A Low Latency Adaptive Coding Spiking Framework for Deep Reinforcement Learning
Lang Qin, Rui Yan, Huajin Tang
TL;DR
The paper addresses high latency and limited versatility in spiking reinforcement learning (SRL) by introducing the adaptive coding spike framework (ACSF), which uses learnable matrices to encode and decode spikes through Spike Encoders/Decoders. By employing iterative LIF neurons and surrogate-gradient training, ACSF supports both online and offline DRL with a directly trained SNN, achieving ultra-low latency (as low as $0.8\%$ of prior SRL methods) and up to $5\times$ energy efficiency over DNNs. Empirical results on Atari and MuJoCo show ACSF either matching or surpassing baselines while significantly reducing latency, and ablations demonstrate the value of adaptive coders.

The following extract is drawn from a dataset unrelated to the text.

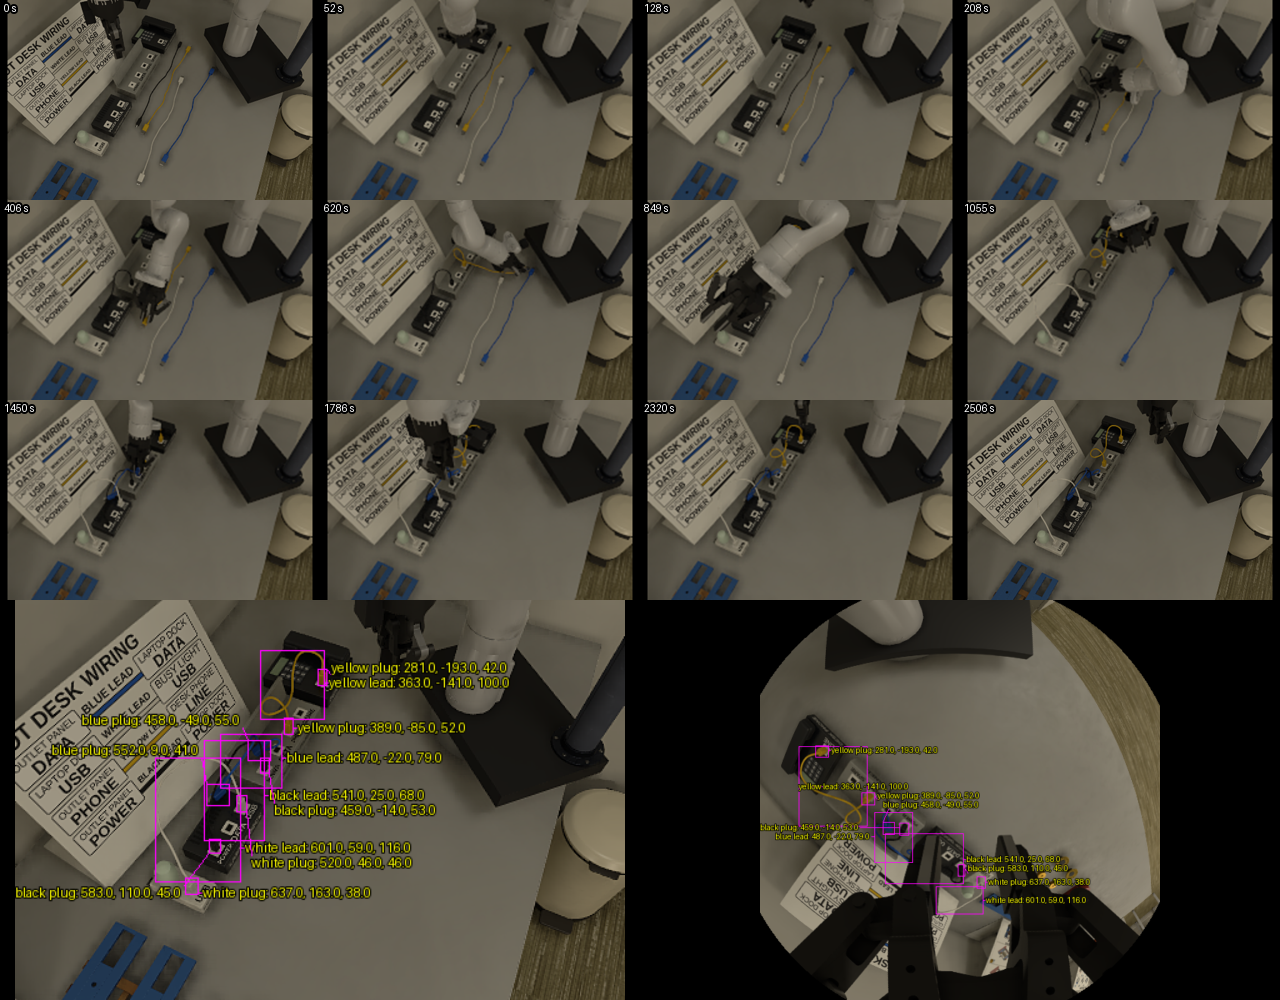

Overall, ACSF broadens SRL applicability, enables efficient neuromorphic deployment, and provides a unified, end-to-end framework for low-latency reinforcement learning.
Abstract
In recent years, spiking neural networks (SNNs) have been used in reinforcement learning (RL) due to their low power consumption and event-driven features. However, spiking reinforcement learning (SRL), which suffers from fixed coding methods, still faces the problems of high latency and poor versatility. In this paper, we use learnable matrix multiplication to encode and decode spikes, improving the flexibility of the coders and thus reducing latency. Meanwhile, we train the SNNs using the direct training method and use two different structures for online and offline RL algorithms, which gives our model a wider range of applications. Extensive experiments have revealed that our method achieves optimal performance with ultra-low latency (as low as 0.8% of other SRL methods) and excellent energy efficiency (up to 5X the DNNs) in different algorithms and different environments.